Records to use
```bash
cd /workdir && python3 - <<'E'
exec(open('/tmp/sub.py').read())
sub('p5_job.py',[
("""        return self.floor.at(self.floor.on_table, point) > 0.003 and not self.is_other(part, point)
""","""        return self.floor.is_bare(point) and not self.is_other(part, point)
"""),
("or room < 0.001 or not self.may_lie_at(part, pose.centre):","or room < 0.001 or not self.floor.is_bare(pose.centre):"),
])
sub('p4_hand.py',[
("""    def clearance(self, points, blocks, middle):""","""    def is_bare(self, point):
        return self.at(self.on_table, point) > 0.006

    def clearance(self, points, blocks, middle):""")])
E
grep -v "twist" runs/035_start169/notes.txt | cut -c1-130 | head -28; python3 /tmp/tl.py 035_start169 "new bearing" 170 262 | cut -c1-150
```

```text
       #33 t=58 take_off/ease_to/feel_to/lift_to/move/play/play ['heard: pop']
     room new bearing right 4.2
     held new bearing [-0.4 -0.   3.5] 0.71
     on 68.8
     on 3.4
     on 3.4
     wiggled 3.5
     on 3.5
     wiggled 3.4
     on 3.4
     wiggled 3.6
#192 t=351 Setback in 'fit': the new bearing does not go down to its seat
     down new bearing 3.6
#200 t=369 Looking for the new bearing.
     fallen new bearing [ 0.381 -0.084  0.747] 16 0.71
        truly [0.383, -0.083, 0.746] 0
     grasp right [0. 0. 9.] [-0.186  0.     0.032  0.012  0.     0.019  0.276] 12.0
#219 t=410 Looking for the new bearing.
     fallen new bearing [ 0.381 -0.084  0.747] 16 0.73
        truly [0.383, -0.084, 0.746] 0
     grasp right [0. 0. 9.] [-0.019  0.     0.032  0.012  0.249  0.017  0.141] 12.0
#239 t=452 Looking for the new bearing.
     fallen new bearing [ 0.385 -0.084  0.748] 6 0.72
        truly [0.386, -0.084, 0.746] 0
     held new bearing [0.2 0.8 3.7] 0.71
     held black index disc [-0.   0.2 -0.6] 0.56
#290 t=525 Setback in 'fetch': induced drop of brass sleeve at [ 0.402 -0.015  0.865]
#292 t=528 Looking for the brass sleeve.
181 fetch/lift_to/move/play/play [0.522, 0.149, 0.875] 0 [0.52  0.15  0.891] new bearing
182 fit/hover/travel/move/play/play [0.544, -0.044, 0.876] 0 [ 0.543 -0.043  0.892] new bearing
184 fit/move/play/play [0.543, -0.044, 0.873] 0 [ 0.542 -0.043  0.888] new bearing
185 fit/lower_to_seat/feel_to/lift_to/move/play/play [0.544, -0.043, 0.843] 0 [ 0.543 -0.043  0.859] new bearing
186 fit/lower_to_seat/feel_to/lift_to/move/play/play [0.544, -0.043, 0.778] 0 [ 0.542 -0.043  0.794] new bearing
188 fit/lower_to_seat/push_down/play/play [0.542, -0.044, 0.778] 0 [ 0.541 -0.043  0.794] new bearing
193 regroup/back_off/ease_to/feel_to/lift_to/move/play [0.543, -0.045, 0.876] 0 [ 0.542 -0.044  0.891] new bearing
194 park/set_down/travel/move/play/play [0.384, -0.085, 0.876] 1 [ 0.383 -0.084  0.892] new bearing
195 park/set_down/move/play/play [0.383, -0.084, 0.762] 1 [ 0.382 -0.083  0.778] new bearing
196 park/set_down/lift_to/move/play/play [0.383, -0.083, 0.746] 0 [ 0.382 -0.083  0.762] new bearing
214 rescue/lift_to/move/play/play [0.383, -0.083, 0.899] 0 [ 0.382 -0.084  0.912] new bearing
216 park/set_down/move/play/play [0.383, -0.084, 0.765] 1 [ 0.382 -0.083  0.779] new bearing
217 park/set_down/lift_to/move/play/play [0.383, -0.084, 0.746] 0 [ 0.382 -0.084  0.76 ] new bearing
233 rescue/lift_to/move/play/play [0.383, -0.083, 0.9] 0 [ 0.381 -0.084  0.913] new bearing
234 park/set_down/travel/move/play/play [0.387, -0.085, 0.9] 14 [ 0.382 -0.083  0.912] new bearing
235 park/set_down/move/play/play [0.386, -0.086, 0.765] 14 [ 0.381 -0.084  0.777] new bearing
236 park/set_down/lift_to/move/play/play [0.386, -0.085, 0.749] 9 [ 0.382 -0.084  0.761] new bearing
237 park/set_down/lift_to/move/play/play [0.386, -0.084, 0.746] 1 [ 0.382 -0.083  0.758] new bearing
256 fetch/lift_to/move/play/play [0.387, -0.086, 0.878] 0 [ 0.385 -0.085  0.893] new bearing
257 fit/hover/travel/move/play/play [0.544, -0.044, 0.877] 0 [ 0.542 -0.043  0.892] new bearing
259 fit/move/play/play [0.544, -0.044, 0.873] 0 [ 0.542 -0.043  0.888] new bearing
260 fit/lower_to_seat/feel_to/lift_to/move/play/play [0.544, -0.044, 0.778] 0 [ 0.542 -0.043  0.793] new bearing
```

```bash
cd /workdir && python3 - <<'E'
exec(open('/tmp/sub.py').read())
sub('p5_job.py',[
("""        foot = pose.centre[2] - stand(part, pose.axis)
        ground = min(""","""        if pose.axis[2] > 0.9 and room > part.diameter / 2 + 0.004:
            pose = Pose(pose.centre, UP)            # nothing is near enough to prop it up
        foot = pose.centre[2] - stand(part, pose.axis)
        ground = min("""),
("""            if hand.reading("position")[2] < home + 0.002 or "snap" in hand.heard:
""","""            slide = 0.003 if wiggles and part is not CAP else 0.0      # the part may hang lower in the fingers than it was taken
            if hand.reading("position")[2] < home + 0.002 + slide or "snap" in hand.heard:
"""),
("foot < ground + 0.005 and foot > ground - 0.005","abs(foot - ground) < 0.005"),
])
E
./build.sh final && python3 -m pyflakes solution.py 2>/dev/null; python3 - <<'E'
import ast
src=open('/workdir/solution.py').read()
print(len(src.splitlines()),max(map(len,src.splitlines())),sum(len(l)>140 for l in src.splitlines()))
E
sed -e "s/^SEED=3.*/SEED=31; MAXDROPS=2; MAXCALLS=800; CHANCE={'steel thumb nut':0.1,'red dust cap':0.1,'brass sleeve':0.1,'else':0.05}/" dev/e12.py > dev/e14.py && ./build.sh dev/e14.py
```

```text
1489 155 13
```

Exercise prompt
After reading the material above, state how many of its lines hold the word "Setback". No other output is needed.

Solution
2